Todo esto tiene consecuencias de la máxima importancia. Para empezar, la lectura
sintomática -tal como Althusser la identifica en Marx- constituye en sí misma un método de
producción de conocimiento, en la medida en que descubre una particular lógica de la praxis
interpretativa. Llevado a su extremo, esto significa que aún cuando se descubriera (como
algunos vienen intentando hacerlo desde hace mucho) que no hay tal cosa como la “ley del
valor” o la “plusvalía” –cuyo análisis por parte de Marx es, como vimos, el paradigma de lectura
sintomática- dicha lógica seguiría siendo la más eficaz para interpretar críticamente la realidad
y sus “textos” según el modelo de la praxis . Pero, aquí podría interponerse una objeción: ¿no
habíamos dicho, en nuestra discusión de la diferencia de Marx con Hegel, que un cambio de
objeto conducía indefectiblemente a una transformación en el “método”? Sin duda, pero lo que
sucede es que hay diferentes niveles de definición del “objeto”: el análisis de un objeto
“particular” (pongamos: la plusvalía) permite, por así decir, el descubrimiento de un “objeto”

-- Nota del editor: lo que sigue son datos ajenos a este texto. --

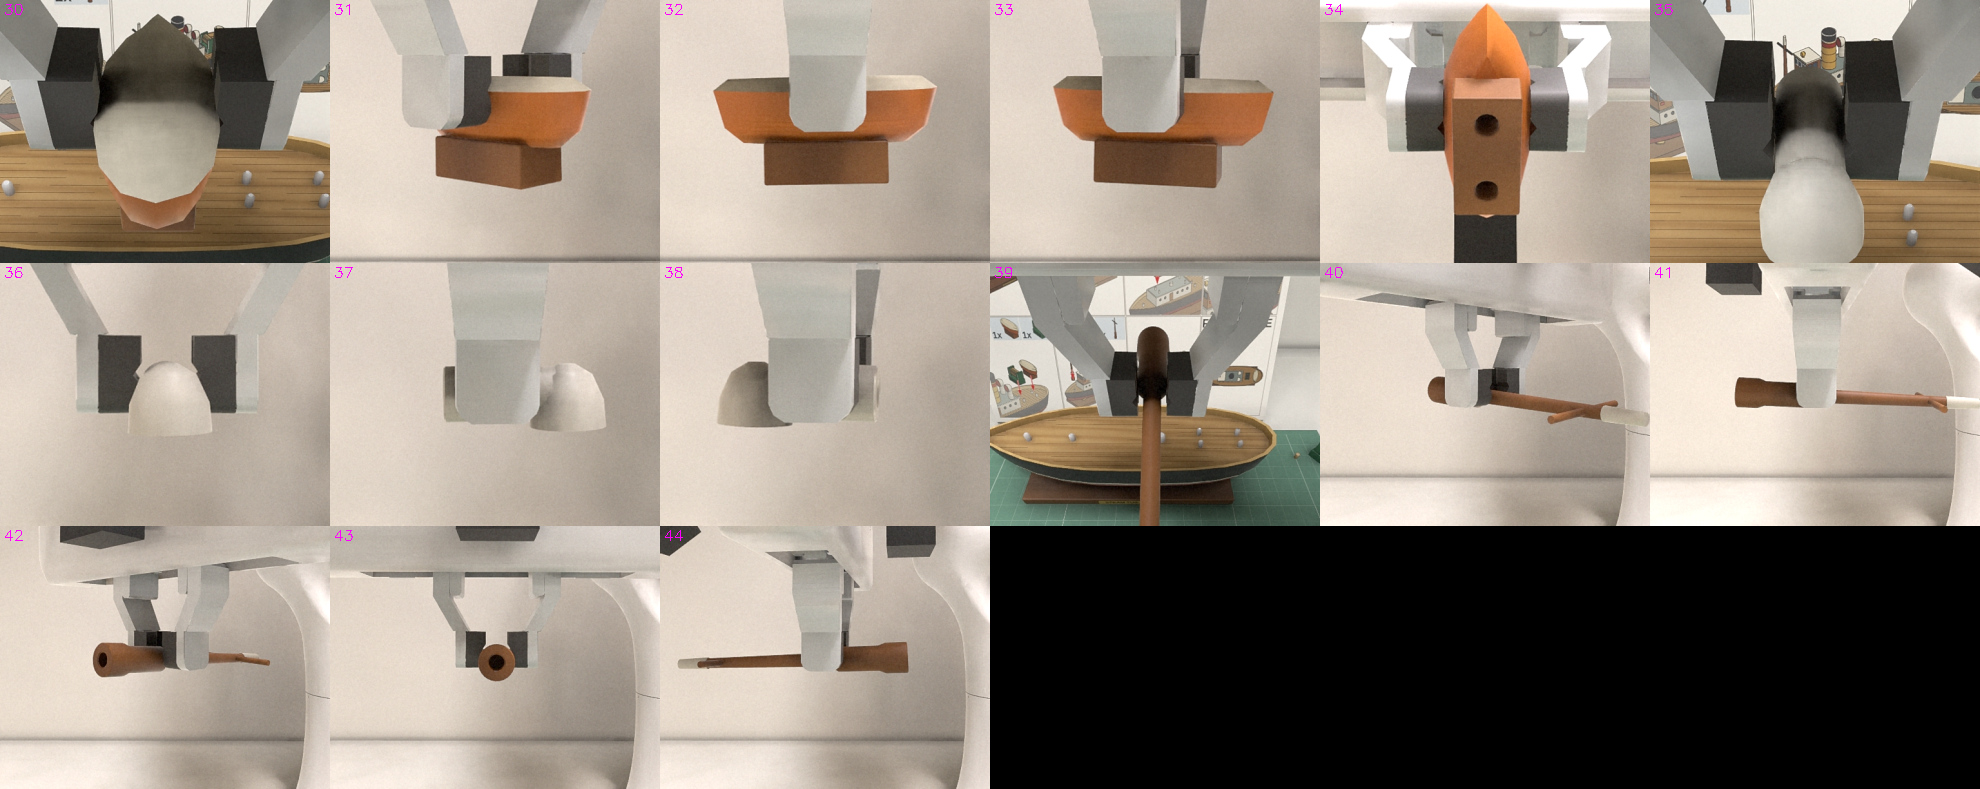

conceptual más abarcador (pongamos, la noción de que es restituyendo la contradicción entre
el particular-concreto “plusvalía” y el universal-abstracto “equivalencia general” que se
descubrirá el “secreto” escamoteado de la lógica del capitalismo) que conduce a la formulación
de una hipótesis universal-concreta (pongamos, que aquello que aparece como una “Totalidad”
ideológica extrae su eficacia de la operación que escamotea el “particular” que le permite
funcionar pero que es irreductible a la “Totalidad”, de tal manera que es denunciando esa
operación como la interpretación crítica puede producir nuevo conocimiento sobre la realidad).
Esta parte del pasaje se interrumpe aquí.